果たしてこの生き方は、正しいモノなのかどうか?
「…………」
プライヤは正しい生き方というものがわからない。
教育という教育を、正しくは受けていないから。
いや正確には教会で神の教示やうんたらは承る機会には恵まれたが、しかしそれを頭から信じる機会には恵まれなかったというべきだった。
なにしろその教示が正しいとするのなら。
なぜ自分は、教会の前に捨てられなければならなかったのか。
なぜ自分だけ、光を奪われなければならなかったのか。
到底、理解不能だったから。
「…………」
だからプライヤは、女神像を見上げた。
神に対する問いかけは、続いていた。
だがそれは具体的に言葉で説明出来るものではなかった。
糾弾でも、非難でも、詰問でも、疑問形ですらない。
ただなぜか。
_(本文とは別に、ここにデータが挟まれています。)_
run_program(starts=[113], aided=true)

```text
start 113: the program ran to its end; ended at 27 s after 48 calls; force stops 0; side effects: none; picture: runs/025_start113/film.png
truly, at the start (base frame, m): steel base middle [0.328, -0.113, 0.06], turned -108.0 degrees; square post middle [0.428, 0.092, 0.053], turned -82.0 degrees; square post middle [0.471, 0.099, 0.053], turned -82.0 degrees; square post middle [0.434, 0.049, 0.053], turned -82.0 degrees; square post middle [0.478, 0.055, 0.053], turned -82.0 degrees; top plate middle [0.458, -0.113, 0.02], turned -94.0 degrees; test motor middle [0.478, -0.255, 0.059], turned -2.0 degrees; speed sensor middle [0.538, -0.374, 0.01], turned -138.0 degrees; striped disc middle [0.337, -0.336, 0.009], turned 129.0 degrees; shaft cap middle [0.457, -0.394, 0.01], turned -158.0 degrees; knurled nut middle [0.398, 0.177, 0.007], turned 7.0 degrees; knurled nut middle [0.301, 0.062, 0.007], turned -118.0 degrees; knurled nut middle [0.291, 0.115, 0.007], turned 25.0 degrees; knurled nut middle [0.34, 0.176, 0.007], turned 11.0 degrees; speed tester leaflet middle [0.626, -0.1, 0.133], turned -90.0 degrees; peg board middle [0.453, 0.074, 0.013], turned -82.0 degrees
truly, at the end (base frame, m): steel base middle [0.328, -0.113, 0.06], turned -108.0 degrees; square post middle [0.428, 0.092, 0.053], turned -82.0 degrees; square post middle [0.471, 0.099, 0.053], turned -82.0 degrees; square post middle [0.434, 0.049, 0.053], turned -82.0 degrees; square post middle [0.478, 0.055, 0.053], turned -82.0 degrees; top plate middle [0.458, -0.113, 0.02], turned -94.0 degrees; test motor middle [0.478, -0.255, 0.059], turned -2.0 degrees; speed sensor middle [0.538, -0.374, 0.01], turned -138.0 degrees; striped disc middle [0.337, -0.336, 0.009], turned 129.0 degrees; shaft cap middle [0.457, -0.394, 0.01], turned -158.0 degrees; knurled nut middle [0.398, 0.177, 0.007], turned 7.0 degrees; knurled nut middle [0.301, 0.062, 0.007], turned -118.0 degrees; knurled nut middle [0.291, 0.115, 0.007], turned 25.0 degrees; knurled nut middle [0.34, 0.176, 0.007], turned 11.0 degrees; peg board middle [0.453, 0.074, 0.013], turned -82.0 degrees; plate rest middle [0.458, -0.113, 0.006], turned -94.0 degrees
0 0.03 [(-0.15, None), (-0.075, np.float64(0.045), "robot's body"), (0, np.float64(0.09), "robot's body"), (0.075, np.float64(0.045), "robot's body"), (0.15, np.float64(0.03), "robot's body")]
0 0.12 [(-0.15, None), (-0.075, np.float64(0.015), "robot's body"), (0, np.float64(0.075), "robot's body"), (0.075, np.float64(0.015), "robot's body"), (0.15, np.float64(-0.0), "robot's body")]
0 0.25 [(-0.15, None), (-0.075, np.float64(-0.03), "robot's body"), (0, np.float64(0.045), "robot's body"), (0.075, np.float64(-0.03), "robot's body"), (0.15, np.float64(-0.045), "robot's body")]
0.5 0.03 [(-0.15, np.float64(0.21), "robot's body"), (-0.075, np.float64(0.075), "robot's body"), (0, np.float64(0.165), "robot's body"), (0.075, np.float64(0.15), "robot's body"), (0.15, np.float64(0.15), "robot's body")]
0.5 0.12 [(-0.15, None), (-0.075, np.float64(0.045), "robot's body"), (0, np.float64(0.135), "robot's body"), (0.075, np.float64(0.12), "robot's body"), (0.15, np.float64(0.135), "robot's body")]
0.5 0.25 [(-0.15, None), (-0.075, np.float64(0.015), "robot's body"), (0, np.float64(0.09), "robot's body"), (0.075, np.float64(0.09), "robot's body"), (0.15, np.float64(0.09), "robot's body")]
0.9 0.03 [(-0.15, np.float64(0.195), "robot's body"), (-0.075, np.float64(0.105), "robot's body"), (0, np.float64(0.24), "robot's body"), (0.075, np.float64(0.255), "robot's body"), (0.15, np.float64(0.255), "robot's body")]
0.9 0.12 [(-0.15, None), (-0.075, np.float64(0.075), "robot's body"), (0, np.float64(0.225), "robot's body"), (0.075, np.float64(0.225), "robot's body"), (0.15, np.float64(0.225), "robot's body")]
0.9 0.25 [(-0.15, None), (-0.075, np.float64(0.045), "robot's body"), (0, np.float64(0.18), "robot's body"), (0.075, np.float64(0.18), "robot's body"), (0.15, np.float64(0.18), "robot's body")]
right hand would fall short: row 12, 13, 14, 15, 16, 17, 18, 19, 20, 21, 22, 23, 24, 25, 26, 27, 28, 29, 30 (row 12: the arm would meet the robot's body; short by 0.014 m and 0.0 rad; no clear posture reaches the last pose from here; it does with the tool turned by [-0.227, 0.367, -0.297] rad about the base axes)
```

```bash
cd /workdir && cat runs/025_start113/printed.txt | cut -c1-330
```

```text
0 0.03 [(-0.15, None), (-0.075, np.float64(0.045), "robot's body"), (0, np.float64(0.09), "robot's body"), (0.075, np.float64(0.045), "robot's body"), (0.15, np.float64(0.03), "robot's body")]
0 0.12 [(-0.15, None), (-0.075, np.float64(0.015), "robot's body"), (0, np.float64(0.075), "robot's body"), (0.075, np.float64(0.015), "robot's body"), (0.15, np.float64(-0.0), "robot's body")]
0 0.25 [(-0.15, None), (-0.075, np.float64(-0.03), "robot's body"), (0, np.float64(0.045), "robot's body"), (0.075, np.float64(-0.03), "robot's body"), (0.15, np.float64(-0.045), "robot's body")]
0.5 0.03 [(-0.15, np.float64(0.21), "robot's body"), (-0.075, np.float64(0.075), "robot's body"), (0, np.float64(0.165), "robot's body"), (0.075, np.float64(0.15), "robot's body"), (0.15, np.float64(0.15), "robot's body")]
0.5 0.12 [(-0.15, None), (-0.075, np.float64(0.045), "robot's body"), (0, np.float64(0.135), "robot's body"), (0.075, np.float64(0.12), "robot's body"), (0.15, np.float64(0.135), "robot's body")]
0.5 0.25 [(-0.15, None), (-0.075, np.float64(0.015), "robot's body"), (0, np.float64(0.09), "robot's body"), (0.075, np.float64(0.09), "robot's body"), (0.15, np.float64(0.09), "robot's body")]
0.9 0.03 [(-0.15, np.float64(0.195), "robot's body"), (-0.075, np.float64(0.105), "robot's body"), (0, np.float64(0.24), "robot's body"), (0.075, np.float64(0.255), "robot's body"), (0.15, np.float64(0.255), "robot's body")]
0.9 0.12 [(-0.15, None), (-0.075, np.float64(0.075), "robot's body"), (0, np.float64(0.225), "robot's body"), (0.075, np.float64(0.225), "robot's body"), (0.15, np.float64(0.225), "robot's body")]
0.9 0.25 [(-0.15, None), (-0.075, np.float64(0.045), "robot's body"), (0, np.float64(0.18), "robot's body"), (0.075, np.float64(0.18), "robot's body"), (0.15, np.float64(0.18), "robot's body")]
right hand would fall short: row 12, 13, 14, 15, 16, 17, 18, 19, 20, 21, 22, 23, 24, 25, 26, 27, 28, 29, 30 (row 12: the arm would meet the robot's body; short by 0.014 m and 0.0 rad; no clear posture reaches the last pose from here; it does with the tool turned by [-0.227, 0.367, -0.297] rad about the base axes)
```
それは浮かぶただの疑問符に過ぎなかった。
自分の、生の、存在に対する。
「…………」
そんな歪な祈りを一時間ほど捧げ、プライヤは女神像に背を向けた。
もう振り返ることはなかった。
プライヤにとって神は縋るものではなく、問いかけるものだった。
だが決して、答えが返ってくるものではない。
それはオレアンから、既に教えられているものだった。
ふと。
二人の姿が、脳裏をよぎった。
「……ばっかみたい」
この場合のこの言葉はプライヤにとって、嘲笑の類ではなかった。
ただ純粋に、バカみたいだと思ったのだ。
わーわーいって、文句言って、でも庇い合って、最後にちゅー。
本当にムチャクチャで、バカみたいで。
どうしようもなく幸せそうだな、とプライヤは笑っていた。